Les éventails sont faits de baguettes de bambou et de papier ou de soie, et la peinture est réalisée avec des pinceaux si fins qu’ils sont presque indiscernables d’aiguilles. J’ai regardé un vieil homme travailler pendant dix minutes depuis le seuil de son atelier, ne voulant pas interrompre sa concentration. Il peignait une scène de pics karstiques et de rivière sur un panneau de la taille de ma paume, le travail au pinceau si précis qu’il laissait le papier avec une légère empreinte, et il travaillait sans aucun croquis préparatoire ni image de référence, tirant le paysage de quelque part à l’intérieur et le déposant sur l’éventail avec une fermeté de main qui suggérait qu’il faisait ça depuis avant ma naissance. Ce qui était probablement vrai.

Peintre d'éventails au travail dans un atelier de Fuli, pinceaux alignés à côté de dizaines d'éventails vierges, scène de montagne karstique prenant forme sur bambou et papier

La rue principale de Fuli descend depuis la rivière sur une légère pente et est pavée de grands pavés usés jusqu’à devenir lisses et légèrement concaves par six siècles de trafic de marché. Les boutiques le long d’elle vendent les éventails, évidemment, mais aussi du papier marbré fabriqué par une famille locale, du tissu indigo teint à la main, des pierres à encre des carrières voisines et de petites sculptures en pierre. Les prix ne sont pas dramatiquement plus bas que dans les boutiques touristiques de Guilin, mais la qualité est généralement meilleure parce qu’on achète aux personnes qui ont fabriqué les choses. J’ai passé trop de temps et trop d’argent dans une boutique de papier où la propriétaire m’a montré comment le motif marbré est fait avec un peigne passé dans des pigments flottants — une technique que la famille utilise, a-t-elle dit, depuis quatre générations.

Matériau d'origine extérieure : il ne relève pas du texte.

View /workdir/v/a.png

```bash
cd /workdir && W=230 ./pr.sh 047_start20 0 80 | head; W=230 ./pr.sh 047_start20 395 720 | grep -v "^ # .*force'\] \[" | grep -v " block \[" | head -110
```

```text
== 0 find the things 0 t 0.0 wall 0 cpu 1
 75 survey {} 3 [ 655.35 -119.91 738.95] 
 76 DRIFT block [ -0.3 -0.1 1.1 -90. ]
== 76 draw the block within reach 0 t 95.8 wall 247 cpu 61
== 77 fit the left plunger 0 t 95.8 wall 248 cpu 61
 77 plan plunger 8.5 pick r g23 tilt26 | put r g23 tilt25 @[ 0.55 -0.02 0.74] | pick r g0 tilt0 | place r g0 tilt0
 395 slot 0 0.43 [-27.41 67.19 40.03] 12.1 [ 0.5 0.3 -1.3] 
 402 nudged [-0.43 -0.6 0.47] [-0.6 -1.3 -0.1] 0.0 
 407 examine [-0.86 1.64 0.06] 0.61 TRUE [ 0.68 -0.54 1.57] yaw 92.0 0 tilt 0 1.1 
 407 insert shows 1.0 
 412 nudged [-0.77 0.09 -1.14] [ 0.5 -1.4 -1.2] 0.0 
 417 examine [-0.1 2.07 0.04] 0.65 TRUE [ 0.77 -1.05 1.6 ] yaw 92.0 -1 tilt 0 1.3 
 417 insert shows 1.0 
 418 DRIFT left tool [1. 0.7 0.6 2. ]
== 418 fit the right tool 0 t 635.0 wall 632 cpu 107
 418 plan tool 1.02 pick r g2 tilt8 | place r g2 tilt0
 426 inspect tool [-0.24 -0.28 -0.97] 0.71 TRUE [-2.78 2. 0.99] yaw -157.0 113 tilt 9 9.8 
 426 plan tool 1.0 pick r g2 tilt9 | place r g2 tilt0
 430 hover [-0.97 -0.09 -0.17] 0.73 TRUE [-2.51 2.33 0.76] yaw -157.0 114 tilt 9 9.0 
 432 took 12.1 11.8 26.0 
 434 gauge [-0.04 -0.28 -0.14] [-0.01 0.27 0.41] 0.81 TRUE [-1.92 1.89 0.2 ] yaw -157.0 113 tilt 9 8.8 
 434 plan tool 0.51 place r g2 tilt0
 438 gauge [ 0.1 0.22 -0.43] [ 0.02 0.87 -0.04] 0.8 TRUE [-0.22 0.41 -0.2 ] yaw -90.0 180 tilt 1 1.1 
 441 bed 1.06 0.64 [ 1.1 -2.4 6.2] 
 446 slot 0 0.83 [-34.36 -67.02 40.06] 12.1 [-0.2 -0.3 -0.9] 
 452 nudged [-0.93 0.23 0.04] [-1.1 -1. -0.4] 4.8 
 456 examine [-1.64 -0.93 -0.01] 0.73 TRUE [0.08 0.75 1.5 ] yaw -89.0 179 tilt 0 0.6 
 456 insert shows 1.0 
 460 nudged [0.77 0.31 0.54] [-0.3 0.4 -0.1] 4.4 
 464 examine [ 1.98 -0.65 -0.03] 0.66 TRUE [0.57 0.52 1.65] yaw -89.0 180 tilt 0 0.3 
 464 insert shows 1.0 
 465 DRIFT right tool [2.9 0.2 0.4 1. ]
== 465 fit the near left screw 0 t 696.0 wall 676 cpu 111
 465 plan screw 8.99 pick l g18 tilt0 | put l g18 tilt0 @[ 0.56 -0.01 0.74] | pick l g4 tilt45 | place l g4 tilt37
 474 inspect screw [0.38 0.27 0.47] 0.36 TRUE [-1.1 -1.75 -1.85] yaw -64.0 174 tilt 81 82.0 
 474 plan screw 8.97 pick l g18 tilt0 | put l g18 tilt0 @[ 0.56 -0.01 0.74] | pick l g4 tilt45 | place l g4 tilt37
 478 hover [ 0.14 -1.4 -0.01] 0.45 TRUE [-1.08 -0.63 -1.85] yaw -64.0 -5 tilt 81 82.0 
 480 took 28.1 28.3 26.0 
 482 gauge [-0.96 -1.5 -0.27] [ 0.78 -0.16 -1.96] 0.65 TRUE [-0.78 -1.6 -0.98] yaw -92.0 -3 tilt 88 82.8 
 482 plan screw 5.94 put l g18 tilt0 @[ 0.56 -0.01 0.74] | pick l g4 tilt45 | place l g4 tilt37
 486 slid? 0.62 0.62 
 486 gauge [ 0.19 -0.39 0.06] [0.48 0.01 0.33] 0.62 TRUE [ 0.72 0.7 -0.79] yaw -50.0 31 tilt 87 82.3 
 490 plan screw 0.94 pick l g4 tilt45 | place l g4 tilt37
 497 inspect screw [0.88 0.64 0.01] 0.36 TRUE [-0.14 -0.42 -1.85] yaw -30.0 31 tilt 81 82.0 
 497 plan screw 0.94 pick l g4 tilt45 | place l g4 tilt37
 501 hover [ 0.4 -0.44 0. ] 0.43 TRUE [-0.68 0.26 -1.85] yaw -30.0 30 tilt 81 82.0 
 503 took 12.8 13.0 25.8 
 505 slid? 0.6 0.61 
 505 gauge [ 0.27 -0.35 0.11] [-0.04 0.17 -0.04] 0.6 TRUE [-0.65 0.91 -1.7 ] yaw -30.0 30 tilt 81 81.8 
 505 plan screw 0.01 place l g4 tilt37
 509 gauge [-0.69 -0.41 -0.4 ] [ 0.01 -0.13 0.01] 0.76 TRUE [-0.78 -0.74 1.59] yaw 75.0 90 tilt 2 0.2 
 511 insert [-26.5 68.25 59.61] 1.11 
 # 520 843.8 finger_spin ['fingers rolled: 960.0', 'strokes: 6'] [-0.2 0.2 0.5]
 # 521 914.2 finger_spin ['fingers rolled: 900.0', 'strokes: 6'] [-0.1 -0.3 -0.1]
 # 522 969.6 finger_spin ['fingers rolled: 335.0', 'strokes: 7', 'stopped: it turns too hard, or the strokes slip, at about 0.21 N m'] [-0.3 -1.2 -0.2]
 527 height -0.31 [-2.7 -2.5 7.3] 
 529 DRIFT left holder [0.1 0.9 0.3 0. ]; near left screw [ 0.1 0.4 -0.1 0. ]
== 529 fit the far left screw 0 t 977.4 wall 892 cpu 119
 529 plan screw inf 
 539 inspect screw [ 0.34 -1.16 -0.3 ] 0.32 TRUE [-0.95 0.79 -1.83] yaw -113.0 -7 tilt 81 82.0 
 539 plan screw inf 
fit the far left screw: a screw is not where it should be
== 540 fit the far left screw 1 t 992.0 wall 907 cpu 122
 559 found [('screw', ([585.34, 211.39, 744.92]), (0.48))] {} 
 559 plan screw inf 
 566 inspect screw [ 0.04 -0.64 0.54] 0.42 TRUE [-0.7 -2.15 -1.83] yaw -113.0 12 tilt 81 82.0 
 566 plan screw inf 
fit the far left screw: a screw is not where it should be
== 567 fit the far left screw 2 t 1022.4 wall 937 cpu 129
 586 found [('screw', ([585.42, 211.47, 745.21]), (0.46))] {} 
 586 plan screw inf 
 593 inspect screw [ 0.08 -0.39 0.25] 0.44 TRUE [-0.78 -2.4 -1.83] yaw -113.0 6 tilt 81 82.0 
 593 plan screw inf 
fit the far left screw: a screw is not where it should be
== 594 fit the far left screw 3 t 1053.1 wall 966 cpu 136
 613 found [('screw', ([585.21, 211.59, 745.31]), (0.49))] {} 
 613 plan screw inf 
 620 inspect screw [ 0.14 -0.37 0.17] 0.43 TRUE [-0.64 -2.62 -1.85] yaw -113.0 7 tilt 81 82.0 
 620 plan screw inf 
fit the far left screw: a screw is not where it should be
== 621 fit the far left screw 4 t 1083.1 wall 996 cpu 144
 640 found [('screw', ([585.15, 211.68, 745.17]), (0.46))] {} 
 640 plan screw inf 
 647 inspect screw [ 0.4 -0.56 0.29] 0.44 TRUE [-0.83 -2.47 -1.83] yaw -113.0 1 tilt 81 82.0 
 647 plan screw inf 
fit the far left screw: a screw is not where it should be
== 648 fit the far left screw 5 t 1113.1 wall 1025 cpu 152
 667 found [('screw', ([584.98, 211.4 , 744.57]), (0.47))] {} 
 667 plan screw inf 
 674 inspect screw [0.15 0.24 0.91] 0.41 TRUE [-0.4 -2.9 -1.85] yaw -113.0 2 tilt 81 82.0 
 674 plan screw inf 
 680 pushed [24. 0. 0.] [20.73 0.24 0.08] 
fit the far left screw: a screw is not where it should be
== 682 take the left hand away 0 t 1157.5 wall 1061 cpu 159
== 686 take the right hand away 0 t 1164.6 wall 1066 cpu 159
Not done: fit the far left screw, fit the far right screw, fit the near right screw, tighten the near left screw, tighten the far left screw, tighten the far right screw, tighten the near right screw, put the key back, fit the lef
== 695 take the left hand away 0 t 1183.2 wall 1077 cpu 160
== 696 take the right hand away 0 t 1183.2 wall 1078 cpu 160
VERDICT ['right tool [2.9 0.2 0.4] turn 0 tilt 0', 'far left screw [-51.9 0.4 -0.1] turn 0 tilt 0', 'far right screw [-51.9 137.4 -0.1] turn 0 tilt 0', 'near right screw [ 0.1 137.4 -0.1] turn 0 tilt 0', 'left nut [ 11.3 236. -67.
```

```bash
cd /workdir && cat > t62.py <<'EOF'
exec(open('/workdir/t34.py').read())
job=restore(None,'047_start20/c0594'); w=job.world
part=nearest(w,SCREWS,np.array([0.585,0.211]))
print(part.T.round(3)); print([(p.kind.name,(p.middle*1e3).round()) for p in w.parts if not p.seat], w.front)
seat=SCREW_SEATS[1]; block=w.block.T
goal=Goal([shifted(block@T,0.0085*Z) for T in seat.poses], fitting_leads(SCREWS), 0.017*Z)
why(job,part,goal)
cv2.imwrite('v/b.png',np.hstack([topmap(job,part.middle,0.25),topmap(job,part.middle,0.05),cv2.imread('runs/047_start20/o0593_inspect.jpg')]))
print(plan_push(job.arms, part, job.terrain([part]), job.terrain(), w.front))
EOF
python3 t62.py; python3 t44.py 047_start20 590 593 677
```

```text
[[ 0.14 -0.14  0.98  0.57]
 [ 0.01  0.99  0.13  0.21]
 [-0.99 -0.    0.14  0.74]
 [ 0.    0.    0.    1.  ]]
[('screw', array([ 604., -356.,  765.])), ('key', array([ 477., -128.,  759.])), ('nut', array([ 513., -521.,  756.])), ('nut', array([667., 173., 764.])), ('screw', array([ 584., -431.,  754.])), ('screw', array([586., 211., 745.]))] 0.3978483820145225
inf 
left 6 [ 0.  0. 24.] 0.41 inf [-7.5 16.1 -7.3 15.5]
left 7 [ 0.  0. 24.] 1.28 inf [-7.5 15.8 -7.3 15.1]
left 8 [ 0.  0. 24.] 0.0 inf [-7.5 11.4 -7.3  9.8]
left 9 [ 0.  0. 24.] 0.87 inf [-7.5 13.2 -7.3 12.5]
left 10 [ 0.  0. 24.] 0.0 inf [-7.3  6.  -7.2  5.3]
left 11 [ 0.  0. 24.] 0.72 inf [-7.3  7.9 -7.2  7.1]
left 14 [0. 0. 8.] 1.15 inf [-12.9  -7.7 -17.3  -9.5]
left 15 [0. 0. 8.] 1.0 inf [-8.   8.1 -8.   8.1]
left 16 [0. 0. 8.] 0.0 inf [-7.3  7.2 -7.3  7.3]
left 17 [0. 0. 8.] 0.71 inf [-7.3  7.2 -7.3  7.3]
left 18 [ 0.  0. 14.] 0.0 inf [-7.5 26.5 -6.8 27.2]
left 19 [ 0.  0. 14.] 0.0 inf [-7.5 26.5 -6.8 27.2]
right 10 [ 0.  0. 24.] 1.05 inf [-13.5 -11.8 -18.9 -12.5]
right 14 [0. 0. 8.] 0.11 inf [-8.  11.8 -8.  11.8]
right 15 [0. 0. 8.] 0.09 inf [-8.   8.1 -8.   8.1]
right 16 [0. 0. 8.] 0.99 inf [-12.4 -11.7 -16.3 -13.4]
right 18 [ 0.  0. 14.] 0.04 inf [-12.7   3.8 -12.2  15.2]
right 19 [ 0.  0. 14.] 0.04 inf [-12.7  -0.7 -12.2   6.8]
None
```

Le déjeuner à Fuli était du poisson de rivière et du riz, mangé à une table sur une terrasse en bois qui s’étendait au-dessus de la Li sur de fines perches. Le poisson est arrivé entier et frit jusqu’à ce que la peau soit croustillante comme de la laque, avec une sauce de gingembre, d’ail et de piment mariné qui coupait parfaitement le gras. La rivière se déplaçait sous les planchers avec un son doux constant. Deux enfants sur la rive opposée pêchaient avec des cannes en bambou. Un cormoran se tenait sur un rocher à proximité avec un air de superviseur.

La rivière Li vue depuis la terrasse en bois de Fuli, pics karstiques s'élevant en arrière-plan avec une petite barque de pêche passant dans la brume matinale

Ce que Fuli a et ce que Yangshuo a largement perdu, c’est le sentiment d’une ville qui s’occupe de ses propres affaires. Le marché qui se tient tôt le matin trois jours par semaine — produits frais, animaux vivants, quincaillerie, tissu — est principalement pour les villages environnants, pas pour les visiteurs. Je me suis pointé pour l’un d’eux un mardi et je suis resté à l’écart à regarder une négociation sur un cochon qui a duré vingt minutes avec une intensité suggérant que l’issue importait vraiment. Elle importait, vraisemblablement. C’est la différence.

Quand y aller : Fuli mérite une visite à n’importe quel moment d’un séjour dans la région de Yangshuo. Les jours de marché (matins de mardi, jeudi, samedi) sont les plus animés. La ville est à son plus beau début du printemps quand les pêchers le long de la route fluviale fleurissent en rose. Les ateliers d’éventails sont ouverts toute l’année, bien que certains ferment dans la chaleur d’août. Venez à vélo — la route fluviale depuis Yangshuo est plate et belle et passe par une campagne que les bus touristiques omettent entièrement.